The first category mainly includes TNF-R1, Fas (Apo-1, CD95), DR3 (Apo-3, WSL-1, TRAMP), DR-4 (TRAIL-R1), DR-5 (TRAIL-R2), DR-6, EDA-R and NGFR.
Their intracellular region contains a death domain (DD) that is homologous to Drosophila cell death proteins. The death domain contains a receptor that transduces an apoptotic signaling pathway. When TNFR is activated by an apoptotic signal, its cytoplasmic death domain recruits apoptosis-related factors, which then activate downstream caspases to cause cellular apoptosis.
Members of the second subfamily include TNFR2, CD40, OX40, and 4-1BB. Although their cytoplasmic regions are quite different, they can regulate the activation of NF-kappa B(nuclear factor kappa B) or JNK(c-jun amino-terminal kinase) by mediating tumor necrosis factor receptor-related factors, thereby regulating gene expression and promoting growth .
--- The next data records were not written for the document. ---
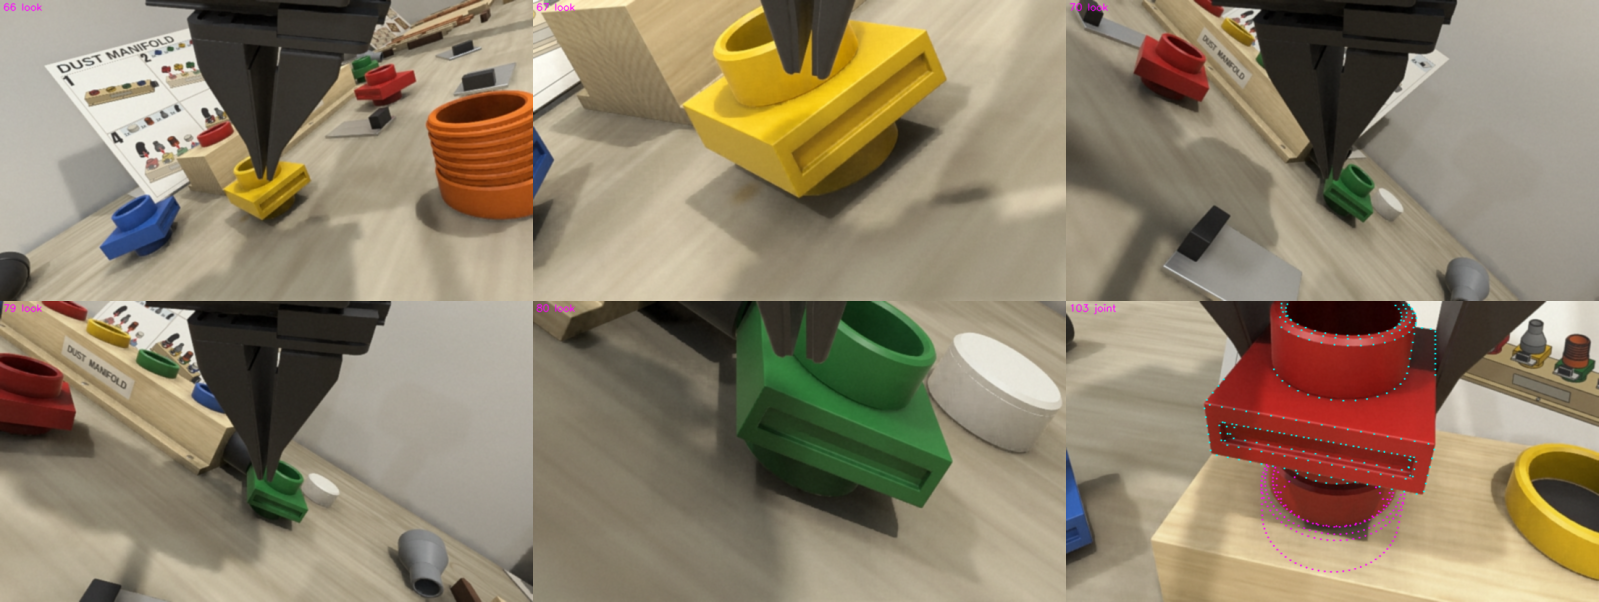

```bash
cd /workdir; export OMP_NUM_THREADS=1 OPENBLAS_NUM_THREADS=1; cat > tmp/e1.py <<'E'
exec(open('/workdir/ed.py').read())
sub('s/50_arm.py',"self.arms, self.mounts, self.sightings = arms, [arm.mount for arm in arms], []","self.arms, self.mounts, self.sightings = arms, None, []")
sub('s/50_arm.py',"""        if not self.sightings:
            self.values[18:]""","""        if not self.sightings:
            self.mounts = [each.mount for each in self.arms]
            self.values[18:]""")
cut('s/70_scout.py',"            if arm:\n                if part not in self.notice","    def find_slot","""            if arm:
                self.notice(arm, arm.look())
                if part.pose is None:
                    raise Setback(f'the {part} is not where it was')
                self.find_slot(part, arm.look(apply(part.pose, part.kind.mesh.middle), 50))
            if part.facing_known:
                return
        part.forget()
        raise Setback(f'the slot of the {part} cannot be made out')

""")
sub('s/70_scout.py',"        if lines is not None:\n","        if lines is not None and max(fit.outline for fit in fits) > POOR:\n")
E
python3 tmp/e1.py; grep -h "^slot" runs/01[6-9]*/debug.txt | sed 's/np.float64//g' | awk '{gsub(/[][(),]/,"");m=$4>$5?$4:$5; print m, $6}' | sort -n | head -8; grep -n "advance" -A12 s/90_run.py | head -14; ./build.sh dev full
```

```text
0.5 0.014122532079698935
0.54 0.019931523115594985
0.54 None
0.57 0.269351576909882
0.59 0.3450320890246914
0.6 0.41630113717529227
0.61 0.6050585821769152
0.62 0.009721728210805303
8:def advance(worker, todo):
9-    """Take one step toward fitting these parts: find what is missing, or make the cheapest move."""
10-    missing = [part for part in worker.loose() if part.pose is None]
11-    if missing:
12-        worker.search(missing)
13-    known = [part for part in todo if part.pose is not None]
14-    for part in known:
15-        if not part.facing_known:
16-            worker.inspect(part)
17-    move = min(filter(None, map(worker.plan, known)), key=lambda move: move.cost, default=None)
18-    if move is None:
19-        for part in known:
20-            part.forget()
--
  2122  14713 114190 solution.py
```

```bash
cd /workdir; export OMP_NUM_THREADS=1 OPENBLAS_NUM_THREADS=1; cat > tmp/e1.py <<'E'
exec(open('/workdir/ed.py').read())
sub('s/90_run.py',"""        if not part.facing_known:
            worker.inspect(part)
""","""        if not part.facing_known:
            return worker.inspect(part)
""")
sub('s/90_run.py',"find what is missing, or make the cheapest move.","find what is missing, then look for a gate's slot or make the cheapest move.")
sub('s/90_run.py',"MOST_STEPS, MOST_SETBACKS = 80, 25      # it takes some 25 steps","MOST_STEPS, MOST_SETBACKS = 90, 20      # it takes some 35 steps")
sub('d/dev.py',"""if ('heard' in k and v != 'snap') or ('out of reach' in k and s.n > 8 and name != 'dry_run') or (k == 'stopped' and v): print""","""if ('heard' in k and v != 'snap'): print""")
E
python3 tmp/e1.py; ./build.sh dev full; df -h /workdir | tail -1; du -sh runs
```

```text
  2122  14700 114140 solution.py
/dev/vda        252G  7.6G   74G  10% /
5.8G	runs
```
Figure 2 Member and classification of TNFRSF
3. Death Receptors
In TNFRSF, some receptor molecules have Death domain (DD) in the cytoplasmic region, which is also called Death receptor (DR). When these receptor molecules are combined with the corresponding ligands, a series of signaling molecules can be recruited and activated, eventually activating aspartic acid specific cysteine protease/Caspase in the cytoplasm, leading to apoptosis . Therefore, death receptors are involved in many physiological and pathological processes of the body, especially in multiple viral infections.
3.1 Fas system
Fas exists widely in many tissues and cells, but is mainly expressed in immune cells.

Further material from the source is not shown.